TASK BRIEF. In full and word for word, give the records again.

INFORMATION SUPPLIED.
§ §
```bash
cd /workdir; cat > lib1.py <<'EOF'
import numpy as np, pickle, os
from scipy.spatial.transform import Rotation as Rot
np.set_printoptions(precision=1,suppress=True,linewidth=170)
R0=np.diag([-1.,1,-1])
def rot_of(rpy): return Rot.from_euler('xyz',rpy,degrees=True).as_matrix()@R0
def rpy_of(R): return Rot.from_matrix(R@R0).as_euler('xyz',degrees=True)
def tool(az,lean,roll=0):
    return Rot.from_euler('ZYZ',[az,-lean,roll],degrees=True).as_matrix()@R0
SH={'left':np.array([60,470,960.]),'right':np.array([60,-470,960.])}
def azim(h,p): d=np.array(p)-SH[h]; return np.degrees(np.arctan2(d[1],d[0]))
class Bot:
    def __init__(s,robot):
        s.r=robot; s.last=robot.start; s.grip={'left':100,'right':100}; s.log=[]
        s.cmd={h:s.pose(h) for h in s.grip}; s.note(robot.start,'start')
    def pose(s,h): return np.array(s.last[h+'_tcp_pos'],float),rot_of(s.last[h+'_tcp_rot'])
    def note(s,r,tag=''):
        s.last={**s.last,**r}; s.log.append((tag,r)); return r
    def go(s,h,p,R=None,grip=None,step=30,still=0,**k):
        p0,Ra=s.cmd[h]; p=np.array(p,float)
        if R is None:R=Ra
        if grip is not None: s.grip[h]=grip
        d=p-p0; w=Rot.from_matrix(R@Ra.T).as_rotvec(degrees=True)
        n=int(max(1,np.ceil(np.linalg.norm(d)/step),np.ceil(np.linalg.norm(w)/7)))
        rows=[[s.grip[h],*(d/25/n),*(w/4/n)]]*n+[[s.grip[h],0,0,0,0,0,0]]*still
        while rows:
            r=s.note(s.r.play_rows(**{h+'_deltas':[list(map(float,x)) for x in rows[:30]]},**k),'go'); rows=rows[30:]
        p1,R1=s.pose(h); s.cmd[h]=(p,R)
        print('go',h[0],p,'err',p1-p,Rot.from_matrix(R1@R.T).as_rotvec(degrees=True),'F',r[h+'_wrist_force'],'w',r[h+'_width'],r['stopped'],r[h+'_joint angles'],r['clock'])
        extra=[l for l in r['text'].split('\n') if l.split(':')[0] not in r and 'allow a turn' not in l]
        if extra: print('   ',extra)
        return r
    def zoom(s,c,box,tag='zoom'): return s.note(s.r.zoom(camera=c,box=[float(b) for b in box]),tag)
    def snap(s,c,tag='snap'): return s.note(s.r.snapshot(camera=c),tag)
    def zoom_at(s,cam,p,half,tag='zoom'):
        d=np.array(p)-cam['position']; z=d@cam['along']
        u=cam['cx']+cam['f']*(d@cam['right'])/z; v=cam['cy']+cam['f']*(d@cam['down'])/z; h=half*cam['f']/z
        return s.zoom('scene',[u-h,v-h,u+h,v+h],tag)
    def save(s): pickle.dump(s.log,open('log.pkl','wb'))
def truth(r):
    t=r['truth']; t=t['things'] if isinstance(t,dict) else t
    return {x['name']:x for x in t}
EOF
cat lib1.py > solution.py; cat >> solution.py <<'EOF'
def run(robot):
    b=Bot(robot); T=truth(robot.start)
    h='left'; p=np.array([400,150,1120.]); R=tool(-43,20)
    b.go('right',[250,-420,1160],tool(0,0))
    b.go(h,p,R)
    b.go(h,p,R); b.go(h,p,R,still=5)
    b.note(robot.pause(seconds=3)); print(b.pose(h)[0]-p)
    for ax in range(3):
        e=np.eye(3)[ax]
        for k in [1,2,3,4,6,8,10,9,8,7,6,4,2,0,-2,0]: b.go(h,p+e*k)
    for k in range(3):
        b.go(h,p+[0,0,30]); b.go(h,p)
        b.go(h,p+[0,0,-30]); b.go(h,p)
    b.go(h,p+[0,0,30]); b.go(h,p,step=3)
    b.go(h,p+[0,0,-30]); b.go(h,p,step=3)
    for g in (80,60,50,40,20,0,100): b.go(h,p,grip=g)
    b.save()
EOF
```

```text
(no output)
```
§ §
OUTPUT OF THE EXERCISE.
```bash
cd /workdir; cat > lib1.py <<'EOF'
import numpy as np, pickle, os
from scipy.spatial.transform import Rotation as Rot
np.set_printoptions(precision=1,suppress=True,linewidth=170)
R0=np.diag([-1.,1,-1])
def rot_of(rpy): return Rot.from_euler('xyz',rpy,degrees=True).as_matrix()@R0
def rpy_of(R): return Rot.from_matrix(R@R0).as_euler('xyz',degrees=True)
def tool(az,lean,roll=0):
    return Rot.from_euler('ZYZ',[az,-lean,roll],degrees=True).as_matrix()@R0
SH={'left':np.array([60,470,960.]),'right':np.array([60,-470,960.])}
def azim(h,p): d=np.array(p)-SH[h]; return np.degrees(np.arctan2(d[1],d[0]))
class Bot:
    def __init__(s,robot):
        s.r=robot; s.last=robot.start; s.grip={'left':100,'right':100}; s.log=[]
        s.cmd={h:s.pose(h) for h in s.grip}; s.note(robot.start,'start')
    def pose(s,h): return np.array(s.last[h+'_tcp_pos'],float),rot_of(s.last[h+'_tcp_rot'])
    def note(s,r,tag=''):
        s.last={**s.last,**r}; s.log.append((tag,r)); return r
    def go(s,h,p,R=None,grip=None,step=30,still=0,**k):
        p0,Ra=s.cmd[h]; p=np.array(p,float)
        if R is None:R=Ra
        if grip is not None: s.grip[h]=grip
        d=p-p0; w=Rot.from_matrix(R@Ra.T).as_rotvec(degrees=True)
        n=int(max(1,np.ceil(np.linalg.norm(d)/step),np.ceil(np.linalg.norm(w)/7)))
        rows=[[s.grip[h],*(d/25/n),*(w/4/n)]]*n+[[s.grip[h],0,0,0,0,0,0]]*still
        while rows:
            r=s.note(s.r.play_rows(**{h+'_deltas':[list(map(float,x)) for x in rows[:30]]},**k),'go'); rows=rows[30:]
        p1,R1=s.pose(h); s.cmd[h]=(p,R)
        print('go',h[0],p,'err',p1-p,Rot.from_matrix(R1@R.T).as_rotvec(degrees=True),'F',r[h+'_wrist_force'],'w',r[h+'_width'],r['stopped'],r[h+'_joint angles'],r['clock'])
        extra=[l for l in r['text'].split('\n') if l.split(':')[0] not in r and 'allow a turn' not in l]
        if extra: print('   ',extra)
        return r
    def zoom(s,c,box,tag='zoom'): return s.note(s.r.zoom(camera=c,box=[float(b) for b in box]),tag)
    def snap(s,c,tag='snap'): return s.note(s.r.snapshot(camera=c),tag)
    def zoom_at(s,cam,p,half,tag='zoom'):
        d=np.array(p)-cam['position']; z=d@cam['along']
        u=cam['cx']+cam['f']*(d@cam['right'])/z; v=cam['cy']+cam['f']*(d@cam['down'])/z; h=half*cam['f']/z
        return s.zoom('scene',[u-h,v-h,u+h,v+h],tag)
    def save(s): pickle.dump(s.log,open('log.pkl','wb'))
def truth(r):
    t=r['truth']; t=t['things'] if isinstance(t,dict) else t
    return {x['name']:x for x in t}
EOF
cat lib1.py > solution.py; cat >> solution.py <<'EOF'
def run(robot):
    b=Bot(robot); T=truth(robot.start)
    h='left'; p=np.array([400,150,1120.]); R=tool(-43,20)
    b.go('right',[250,-420,1160],tool(0,0))
    b.go(h,p,R)
    b.go(h,p,R); b.go(h,p,R,still=5)
    b.note(robot.pause(seconds=3)); print(b.pose(h)[0]-p)
    for ax in range(3):
        e=np.eye(3)[ax]
        for k in [1,2,3,4,6,8,10,9,8,7,6,4,2,0,-2,0]: b.go(h,p+e*k)
    for k in range(3):
        b.go(h,p+[0,0,30]); b.go(h,p)
        b.go(h,p+[0,0,-30]); b.go(h,p)
    b.go(h,p+[0,0,30]); b.go(h,p,step=3)
    b.go(h,p+[0,0,-30]); b.go(h,p,step=3)
    for g in (80,60,50,40,20,0,100): b.go(h,p,grip=g)
    b.save()
EOF
```

```text
(no output)
```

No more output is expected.